Из брака (с Кларой Вестгоф) он вышел почти немедленно: едва началась “этическая стадия”, он попросту бежал, хотя и с взаимного согласия: ответственное соприкосновение сердец убивало Рильке-поэта. Поэт Толстой пронес этот гигантский крест через половину столетия, что само по себе есть чудо подобное чуду веры: здесь то высокое горнило, то давление, которое только и может создавать истинный кристалл. Это было осознанно избранное труднейшее из всех творчество сердца (именно-таки тот Herzwerk, о котором лишь мечтал Рильке, так и не поняв, как к нему подступиться): ни в коей мере не ожидание поэтических мизансцен и наслаждений, но ожидание труда; то был библейского рода вызов, который Толстой бросил сам себе. И когда он вошел в стадию этического творчества как целостного экзистенциального процесса (как о том мечтали еще йенские романтики), то он и работал как пахарь, стремящийся знать доподлинно свое поле, а не как идеалист-богослов, ни капельки реально не отвечающий за пафос своих призывов.
Рождается подозрение, что Рильке мечтал о реальной встрече с великой любящей, которой он сам бы стал объектом. Она согласна была бы любить его безответно и даже находить в этом великий смысл, прощая все его побеги, все любови на стороне и все возвращения. Однако все великие любящие из его поэтического пантеона тем-то и объединены, что все их любови – плод не реально-телесного, не ответственно-трудового, а спиритуалистического желания.
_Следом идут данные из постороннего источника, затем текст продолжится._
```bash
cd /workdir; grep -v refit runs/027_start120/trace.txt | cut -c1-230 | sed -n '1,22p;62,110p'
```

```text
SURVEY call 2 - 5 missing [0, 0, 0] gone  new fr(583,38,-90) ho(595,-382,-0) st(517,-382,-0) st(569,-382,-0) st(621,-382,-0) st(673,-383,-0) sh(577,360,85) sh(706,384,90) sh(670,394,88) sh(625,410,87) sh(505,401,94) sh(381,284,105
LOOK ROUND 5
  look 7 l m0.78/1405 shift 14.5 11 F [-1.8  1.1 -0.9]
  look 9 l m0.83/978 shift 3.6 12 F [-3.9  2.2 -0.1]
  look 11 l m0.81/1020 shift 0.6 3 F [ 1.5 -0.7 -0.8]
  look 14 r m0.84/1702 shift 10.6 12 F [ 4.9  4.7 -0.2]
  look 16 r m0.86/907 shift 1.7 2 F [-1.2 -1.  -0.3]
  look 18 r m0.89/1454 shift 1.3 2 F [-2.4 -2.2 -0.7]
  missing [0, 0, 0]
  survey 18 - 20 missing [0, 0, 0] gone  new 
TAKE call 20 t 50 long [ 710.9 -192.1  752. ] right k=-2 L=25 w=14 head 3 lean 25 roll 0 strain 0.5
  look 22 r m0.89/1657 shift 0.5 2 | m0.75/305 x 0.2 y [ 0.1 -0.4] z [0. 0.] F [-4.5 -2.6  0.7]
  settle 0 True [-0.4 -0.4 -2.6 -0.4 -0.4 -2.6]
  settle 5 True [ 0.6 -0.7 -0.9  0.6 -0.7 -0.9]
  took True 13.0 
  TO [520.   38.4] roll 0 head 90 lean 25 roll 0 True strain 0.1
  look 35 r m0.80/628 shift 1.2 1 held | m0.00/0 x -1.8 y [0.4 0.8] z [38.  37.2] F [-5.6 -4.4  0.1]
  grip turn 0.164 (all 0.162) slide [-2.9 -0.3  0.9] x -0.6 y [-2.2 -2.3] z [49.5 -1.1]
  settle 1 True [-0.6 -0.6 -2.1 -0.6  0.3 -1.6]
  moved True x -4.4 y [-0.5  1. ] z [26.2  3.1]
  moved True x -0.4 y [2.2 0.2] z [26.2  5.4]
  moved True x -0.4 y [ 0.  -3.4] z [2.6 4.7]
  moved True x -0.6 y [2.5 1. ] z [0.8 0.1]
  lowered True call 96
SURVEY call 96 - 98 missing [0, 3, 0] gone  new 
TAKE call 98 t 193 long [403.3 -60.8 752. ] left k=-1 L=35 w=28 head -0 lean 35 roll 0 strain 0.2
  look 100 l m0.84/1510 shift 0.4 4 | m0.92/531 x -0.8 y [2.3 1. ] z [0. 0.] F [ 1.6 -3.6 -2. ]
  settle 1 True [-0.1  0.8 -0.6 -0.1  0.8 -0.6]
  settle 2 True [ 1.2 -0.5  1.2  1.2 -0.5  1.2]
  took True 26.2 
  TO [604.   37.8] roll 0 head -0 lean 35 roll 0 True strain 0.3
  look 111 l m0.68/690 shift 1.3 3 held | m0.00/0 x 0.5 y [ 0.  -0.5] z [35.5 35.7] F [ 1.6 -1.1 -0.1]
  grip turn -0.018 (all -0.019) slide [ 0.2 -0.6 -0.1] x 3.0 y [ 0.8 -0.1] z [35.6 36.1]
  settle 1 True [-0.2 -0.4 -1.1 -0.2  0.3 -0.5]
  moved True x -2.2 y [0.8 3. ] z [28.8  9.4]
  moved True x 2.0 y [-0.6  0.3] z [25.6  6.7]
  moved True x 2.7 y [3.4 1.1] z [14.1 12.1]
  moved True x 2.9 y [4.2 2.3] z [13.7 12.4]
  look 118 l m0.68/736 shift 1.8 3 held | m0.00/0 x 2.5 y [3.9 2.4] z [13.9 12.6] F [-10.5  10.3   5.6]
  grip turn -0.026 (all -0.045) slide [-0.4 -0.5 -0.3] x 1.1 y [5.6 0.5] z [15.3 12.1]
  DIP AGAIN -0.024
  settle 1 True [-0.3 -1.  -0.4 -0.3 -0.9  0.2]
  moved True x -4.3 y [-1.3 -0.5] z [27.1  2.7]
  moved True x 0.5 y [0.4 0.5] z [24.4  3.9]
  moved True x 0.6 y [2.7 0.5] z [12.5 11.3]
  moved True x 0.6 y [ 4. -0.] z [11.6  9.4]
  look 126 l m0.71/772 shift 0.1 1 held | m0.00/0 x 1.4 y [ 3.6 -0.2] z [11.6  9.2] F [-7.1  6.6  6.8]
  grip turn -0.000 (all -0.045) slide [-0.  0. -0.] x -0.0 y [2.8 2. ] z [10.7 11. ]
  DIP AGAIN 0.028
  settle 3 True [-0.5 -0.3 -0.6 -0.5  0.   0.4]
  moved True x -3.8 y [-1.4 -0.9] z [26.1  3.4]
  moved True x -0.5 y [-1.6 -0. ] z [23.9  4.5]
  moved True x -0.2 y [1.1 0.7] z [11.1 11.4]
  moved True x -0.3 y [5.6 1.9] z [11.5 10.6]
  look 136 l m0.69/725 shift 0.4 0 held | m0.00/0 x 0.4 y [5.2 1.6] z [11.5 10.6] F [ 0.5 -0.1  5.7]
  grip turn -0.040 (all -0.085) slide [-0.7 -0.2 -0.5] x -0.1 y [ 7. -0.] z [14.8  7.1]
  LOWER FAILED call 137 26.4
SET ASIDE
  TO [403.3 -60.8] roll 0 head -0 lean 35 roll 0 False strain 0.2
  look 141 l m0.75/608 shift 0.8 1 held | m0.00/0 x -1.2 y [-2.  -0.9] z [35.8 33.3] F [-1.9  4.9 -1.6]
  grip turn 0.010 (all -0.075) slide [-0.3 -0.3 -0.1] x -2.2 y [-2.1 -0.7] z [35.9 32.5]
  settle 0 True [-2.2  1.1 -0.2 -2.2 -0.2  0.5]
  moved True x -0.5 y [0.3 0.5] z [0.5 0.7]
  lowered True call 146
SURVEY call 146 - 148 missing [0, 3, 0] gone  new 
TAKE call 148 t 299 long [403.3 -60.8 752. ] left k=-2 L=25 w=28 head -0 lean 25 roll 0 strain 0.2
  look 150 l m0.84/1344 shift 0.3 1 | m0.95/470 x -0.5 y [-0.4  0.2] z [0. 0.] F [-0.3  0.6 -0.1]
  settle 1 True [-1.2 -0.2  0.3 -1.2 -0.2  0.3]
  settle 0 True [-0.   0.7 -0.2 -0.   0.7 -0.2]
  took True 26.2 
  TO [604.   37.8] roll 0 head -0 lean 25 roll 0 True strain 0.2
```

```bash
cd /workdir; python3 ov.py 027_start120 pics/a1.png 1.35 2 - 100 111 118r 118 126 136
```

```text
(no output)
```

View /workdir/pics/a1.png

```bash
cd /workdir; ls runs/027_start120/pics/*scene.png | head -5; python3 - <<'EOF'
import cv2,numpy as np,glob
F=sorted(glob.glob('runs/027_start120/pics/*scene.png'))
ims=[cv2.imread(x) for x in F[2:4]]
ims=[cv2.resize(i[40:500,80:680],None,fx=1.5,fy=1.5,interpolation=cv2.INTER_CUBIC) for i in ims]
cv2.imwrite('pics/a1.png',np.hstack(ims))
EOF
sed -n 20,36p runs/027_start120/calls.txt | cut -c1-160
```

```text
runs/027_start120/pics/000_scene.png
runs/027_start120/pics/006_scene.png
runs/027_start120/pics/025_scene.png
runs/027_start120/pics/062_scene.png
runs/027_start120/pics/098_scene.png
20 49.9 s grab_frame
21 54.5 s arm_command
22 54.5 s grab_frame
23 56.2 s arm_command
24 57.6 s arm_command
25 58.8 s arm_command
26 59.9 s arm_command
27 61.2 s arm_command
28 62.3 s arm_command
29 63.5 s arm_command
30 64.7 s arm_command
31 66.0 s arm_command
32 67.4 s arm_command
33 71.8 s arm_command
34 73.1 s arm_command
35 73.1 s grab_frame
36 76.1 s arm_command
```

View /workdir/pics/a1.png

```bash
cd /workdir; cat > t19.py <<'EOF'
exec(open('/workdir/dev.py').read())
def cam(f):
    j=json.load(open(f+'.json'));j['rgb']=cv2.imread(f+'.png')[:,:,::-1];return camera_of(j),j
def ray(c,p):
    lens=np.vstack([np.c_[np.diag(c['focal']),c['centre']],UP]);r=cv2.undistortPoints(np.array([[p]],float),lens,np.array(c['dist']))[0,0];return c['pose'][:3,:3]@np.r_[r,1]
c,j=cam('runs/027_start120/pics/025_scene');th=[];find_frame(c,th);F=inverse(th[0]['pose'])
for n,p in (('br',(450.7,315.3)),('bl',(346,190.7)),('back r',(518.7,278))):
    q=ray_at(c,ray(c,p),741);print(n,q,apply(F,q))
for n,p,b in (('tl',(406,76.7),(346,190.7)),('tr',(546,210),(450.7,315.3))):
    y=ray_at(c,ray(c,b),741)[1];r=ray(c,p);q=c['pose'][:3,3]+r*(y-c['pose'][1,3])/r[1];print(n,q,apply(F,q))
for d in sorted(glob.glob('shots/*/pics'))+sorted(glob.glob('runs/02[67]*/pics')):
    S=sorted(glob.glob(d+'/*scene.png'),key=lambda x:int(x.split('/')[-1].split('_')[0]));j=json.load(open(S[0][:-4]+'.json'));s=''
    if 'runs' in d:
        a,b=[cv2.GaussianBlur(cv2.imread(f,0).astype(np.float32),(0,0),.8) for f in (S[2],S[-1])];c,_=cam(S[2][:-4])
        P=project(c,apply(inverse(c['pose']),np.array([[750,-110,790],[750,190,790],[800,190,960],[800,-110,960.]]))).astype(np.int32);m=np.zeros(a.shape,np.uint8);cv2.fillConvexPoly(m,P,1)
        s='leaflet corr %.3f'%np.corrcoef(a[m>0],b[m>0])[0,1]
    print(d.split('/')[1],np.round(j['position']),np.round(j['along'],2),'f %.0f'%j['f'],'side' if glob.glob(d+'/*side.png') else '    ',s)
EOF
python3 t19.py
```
Рильке верно отмечает, что вскоре, не получив ответного чувства, они начинают пылать так сильно, бросая в топку страстного горения как такового всю свою совокупную энергетику, что сама платоническая сила пламени перерастает «объект желания» и устремляется на бесконечное Существо. Как это могло нравиться Рильке? Разве он не видел в этом сублимационно-эстетических игр, своего рода онанизма неизбежно тщеславных чувств? В то же время почему, направив свое внимание на Толстого, он не заметил, что в своем пятидесятилетнем браке поэт и философ как раз и любил безответно. Это ли был не повод объявить его великим любящим?38 Но Рильке объявляет великой любящей Татьяну Александровну Ергольскую, которую Толстой называл тетушкой и которую любил не меньше, чем она его. Но об этом чуть позднее.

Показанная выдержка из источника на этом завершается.